Winterson’s oeuvre since the balance and pitch of Oranges has been a collapse into statement. All of the subsequent books hide within them, like the victim of an accident who is now nothing but metal plates and rods, inflexible rules and steely aphorisms. How did the comic stylist of Oranges come to be satisfied by an art stiff with: ‘Bridges join but they also separate’ (The Passion); ‘Pleasure and danger. Pleasure on the edge of danger is sweet. It’s the gambler’s sense of losing that makes the winning an act of love’ (ditto); ‘It’s the clichés that cause the trouble. A precise emotion seeks a precise expression’ (Written on the Body); ‘There is no system that has not another system concealed within it’ (Art & Lies).

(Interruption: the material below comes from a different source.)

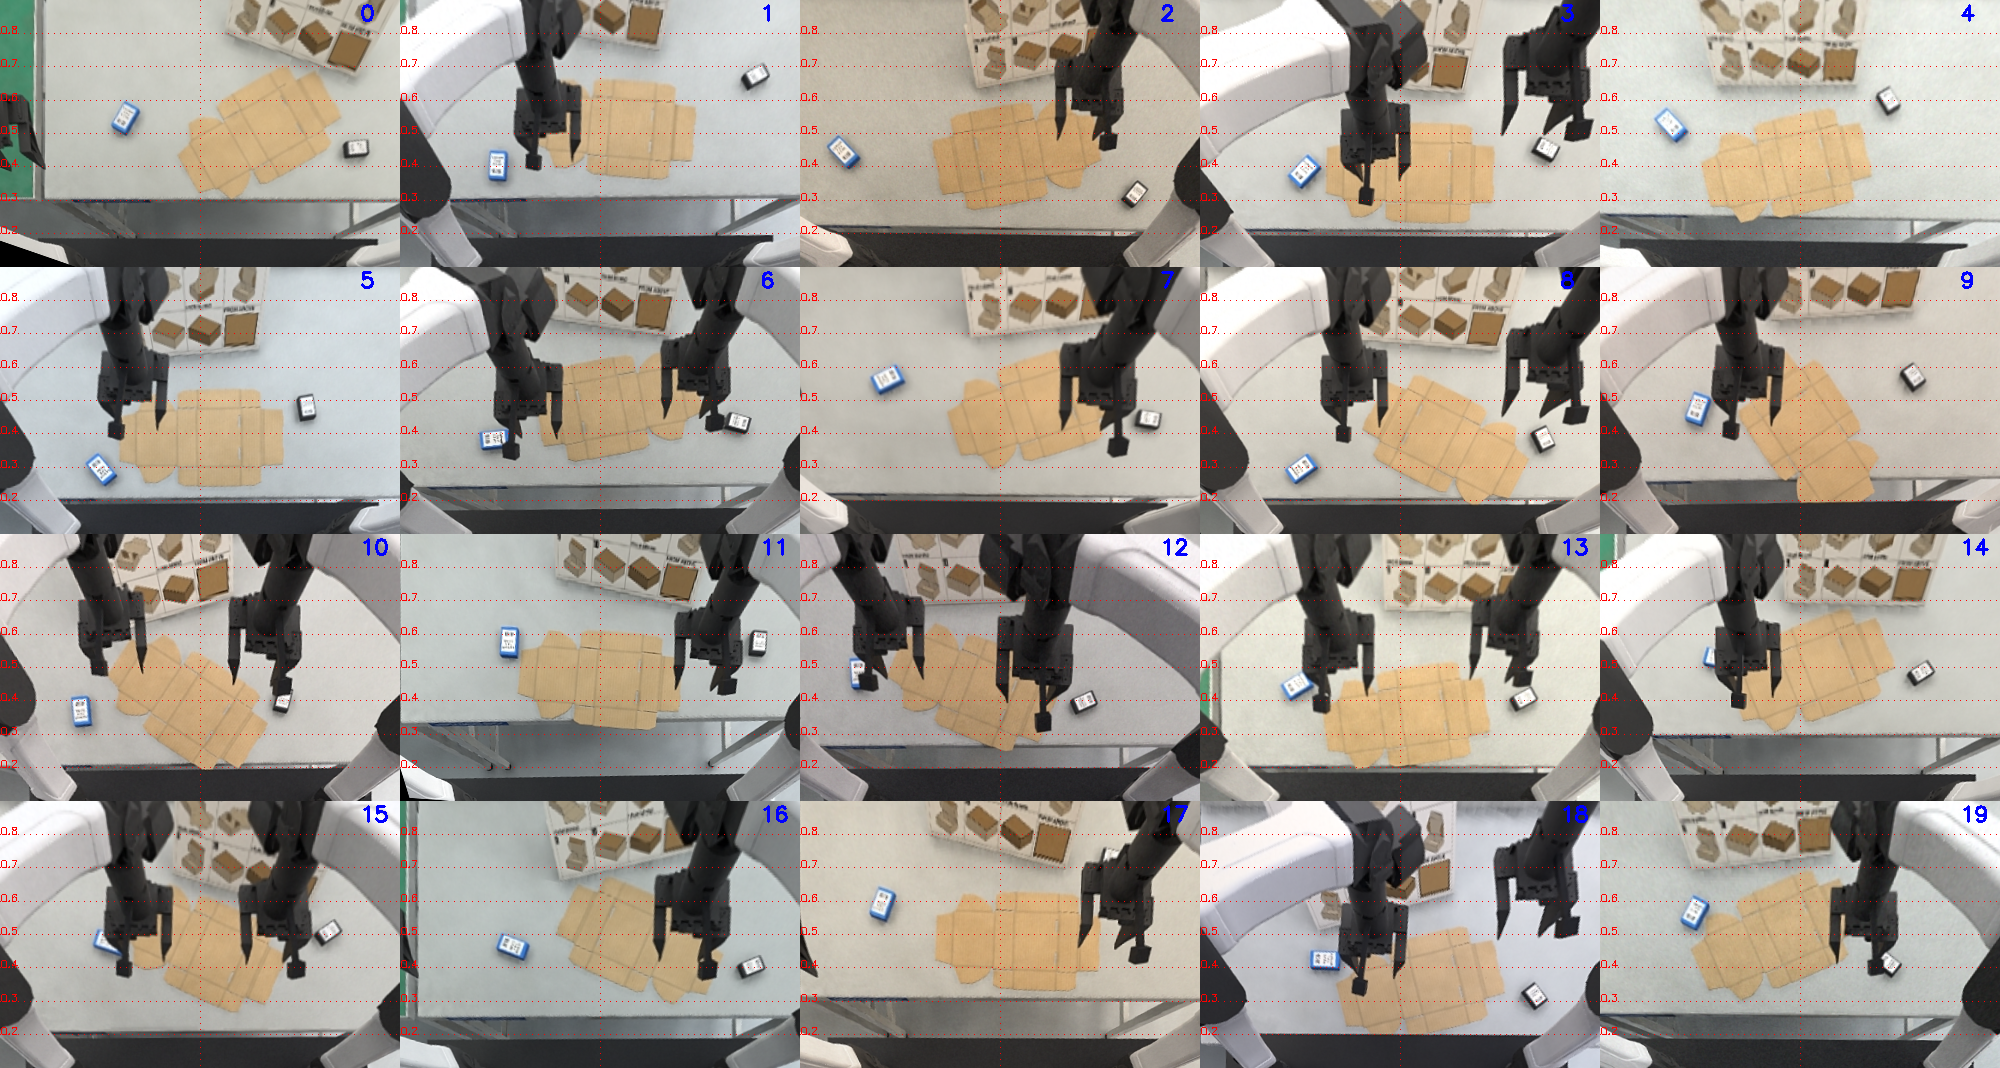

This is sad, for Winterson and for her readers. She deserves our admiration for her Modernist striving, and her restlessness with the novel-form. This alone makes her a rare presence. But the loss is considerable. A poised and mobile comic style has liquefied; in her attempt to produce intransitive prose, she has exchanged narrow and determined talents for a wide and natureless vacancy. To look back at the fire of her first book through the smoke of its successors is to risk being turned into a pillar of salt. Abandoned and isolate, it flames reproachfully; and in the wind you can hear it cry: ‘words for things, words for things.’